Российская теория развития в своем объяснительном аспекте, исходившем из марксистской философии социально-классовых антагонизмов, постепенно оказалась не у дел в послевоенном мире. Зато ее структурно-аналитический аспект сохранил свое познавательное значение; он-то и был признан западной наукой.
Речь идет:
• о разработке макромоделей накопления («сбережения») и инвестирования на базе функции потребления, а также коэффициентов фондоемкости, «трудоемкости», «природоемкости» (с учетом динамики степени загрузки мощностей);
• о концепции источников накопления с учетом:
а) двухсекторной экономики;
б) преобладания в стране мелкокрестьянского сельского хозяйства, где сберегаемая доля доходов падала с увеличением числа хозяйств и дроблением наделов, полунищим наемным трудом, не способным на «сбережения»;
в) резко ограниченной доступности внешних кредитов;
• об отраслевой стратегии инвестирования: соотношении темпов развития сельского хозяйства, легкой и пищевой промышленности, тяжелой промышленности, концепции равновесного и неравновесного развития;
• об определении содержания и роли планирования, кредитно-денежной и финансовой системы в процессах развития.

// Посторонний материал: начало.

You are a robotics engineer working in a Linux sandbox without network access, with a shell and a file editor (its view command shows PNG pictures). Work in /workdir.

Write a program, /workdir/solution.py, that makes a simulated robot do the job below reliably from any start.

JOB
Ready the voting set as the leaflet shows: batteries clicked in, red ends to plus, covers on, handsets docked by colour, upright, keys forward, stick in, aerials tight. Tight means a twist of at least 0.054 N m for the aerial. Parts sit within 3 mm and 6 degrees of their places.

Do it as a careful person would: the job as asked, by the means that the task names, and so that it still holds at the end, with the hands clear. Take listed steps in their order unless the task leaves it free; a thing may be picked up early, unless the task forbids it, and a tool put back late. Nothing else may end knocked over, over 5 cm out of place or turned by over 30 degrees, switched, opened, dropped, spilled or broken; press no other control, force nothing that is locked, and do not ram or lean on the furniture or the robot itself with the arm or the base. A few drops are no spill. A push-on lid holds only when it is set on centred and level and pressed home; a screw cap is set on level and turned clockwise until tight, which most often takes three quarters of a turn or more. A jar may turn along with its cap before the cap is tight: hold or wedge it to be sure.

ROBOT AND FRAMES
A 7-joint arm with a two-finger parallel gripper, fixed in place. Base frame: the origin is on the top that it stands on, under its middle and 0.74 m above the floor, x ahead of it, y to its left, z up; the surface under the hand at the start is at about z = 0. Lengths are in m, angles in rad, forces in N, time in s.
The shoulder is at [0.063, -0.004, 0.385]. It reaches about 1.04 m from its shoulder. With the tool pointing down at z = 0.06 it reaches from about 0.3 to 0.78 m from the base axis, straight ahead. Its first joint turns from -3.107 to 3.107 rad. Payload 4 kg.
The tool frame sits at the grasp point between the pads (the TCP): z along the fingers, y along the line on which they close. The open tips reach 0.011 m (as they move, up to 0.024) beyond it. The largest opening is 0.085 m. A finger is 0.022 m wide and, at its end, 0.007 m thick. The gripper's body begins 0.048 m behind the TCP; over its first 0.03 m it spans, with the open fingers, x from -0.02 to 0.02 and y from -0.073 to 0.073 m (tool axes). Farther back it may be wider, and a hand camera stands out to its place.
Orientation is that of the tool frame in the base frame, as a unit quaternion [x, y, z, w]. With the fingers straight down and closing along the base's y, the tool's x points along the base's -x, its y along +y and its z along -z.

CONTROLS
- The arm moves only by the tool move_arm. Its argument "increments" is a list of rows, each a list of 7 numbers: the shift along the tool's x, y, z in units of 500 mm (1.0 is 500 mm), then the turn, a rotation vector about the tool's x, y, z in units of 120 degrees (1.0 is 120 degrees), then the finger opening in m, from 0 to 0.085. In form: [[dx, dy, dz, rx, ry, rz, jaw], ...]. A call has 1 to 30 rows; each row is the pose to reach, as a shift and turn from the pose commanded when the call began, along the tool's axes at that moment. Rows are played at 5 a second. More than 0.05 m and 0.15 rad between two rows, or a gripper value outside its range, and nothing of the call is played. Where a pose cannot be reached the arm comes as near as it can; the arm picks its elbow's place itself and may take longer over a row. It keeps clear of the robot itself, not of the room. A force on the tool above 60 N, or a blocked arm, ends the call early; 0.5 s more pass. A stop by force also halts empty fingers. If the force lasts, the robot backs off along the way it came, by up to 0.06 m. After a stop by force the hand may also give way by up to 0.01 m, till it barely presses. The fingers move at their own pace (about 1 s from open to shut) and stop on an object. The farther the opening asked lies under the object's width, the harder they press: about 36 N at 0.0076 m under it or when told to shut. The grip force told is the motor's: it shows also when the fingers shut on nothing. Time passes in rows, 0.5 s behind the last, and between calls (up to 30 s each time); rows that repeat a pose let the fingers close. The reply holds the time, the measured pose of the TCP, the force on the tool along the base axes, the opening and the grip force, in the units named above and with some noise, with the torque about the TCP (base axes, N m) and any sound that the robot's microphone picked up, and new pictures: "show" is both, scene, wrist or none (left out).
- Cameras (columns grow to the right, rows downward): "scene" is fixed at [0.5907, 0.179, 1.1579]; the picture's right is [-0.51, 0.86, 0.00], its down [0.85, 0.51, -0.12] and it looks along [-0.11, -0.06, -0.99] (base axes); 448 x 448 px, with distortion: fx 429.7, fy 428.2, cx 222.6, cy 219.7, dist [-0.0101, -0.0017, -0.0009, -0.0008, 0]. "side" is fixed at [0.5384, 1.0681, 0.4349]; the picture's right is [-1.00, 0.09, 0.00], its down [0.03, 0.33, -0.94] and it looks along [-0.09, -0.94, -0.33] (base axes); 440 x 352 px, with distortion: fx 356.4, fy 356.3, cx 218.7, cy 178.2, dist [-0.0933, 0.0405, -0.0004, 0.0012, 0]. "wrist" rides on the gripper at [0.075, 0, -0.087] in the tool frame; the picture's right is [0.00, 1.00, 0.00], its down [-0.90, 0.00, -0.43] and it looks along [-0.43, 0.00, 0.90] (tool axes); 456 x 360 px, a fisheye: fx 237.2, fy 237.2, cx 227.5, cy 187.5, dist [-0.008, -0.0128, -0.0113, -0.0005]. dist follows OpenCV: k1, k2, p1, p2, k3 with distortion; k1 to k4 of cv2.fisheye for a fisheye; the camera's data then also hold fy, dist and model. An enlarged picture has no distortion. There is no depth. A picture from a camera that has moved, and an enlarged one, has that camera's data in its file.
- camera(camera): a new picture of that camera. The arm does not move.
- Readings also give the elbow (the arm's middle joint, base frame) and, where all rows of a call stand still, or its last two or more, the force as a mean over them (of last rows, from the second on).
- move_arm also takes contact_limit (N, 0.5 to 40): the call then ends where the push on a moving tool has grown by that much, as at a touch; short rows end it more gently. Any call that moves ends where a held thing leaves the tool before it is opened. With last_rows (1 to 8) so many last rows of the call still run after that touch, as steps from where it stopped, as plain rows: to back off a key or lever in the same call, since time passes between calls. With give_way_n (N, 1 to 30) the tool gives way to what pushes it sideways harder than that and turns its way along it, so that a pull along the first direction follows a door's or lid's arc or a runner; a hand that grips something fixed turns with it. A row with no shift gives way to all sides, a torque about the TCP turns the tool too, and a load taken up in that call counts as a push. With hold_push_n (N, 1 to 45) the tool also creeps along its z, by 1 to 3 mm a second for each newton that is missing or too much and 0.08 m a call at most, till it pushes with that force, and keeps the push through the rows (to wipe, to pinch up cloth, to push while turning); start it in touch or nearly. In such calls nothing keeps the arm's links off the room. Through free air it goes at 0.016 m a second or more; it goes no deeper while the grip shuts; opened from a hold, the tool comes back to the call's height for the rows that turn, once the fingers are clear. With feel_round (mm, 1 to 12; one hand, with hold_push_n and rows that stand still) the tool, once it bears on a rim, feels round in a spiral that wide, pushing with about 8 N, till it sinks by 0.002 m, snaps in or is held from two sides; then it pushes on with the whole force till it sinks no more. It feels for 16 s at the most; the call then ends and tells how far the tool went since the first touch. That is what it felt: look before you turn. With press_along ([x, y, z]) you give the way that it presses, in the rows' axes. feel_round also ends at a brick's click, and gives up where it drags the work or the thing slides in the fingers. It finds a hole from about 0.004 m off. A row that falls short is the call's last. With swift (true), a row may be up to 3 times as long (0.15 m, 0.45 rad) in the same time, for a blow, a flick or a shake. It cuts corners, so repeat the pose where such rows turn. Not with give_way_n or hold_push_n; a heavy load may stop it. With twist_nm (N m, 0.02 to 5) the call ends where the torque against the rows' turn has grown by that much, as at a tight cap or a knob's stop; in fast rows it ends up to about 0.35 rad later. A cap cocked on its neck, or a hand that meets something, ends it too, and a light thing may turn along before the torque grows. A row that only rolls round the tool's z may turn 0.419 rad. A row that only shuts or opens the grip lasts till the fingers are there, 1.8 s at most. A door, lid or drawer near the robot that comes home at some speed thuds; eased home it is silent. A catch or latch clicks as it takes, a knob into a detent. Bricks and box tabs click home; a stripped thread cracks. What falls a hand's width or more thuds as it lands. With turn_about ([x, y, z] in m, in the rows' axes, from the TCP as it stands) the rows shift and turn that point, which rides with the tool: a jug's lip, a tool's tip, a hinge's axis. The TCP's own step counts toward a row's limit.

Существует мало общего между этими разработками теории развития и сталинской стратегией индустриализации и коллективизации, подчинившей экономическое развитие, как и все стороны общественной жизни в СССР, ускоренной подготовке отсталой страны ко Второй мировой войне. При этом объяснительный аспект марксистской теории развития использовался лишь как идеологическое прикрытие драконовских методов институциональных и материально-структурных преобразований. Чего стоил один только сталинский тезис об обострении общественных противоречий по мере «строительства социализма»! Тезис сочетавший чудовищный цинизм с реализмом (что и показали события августа 1991 г.).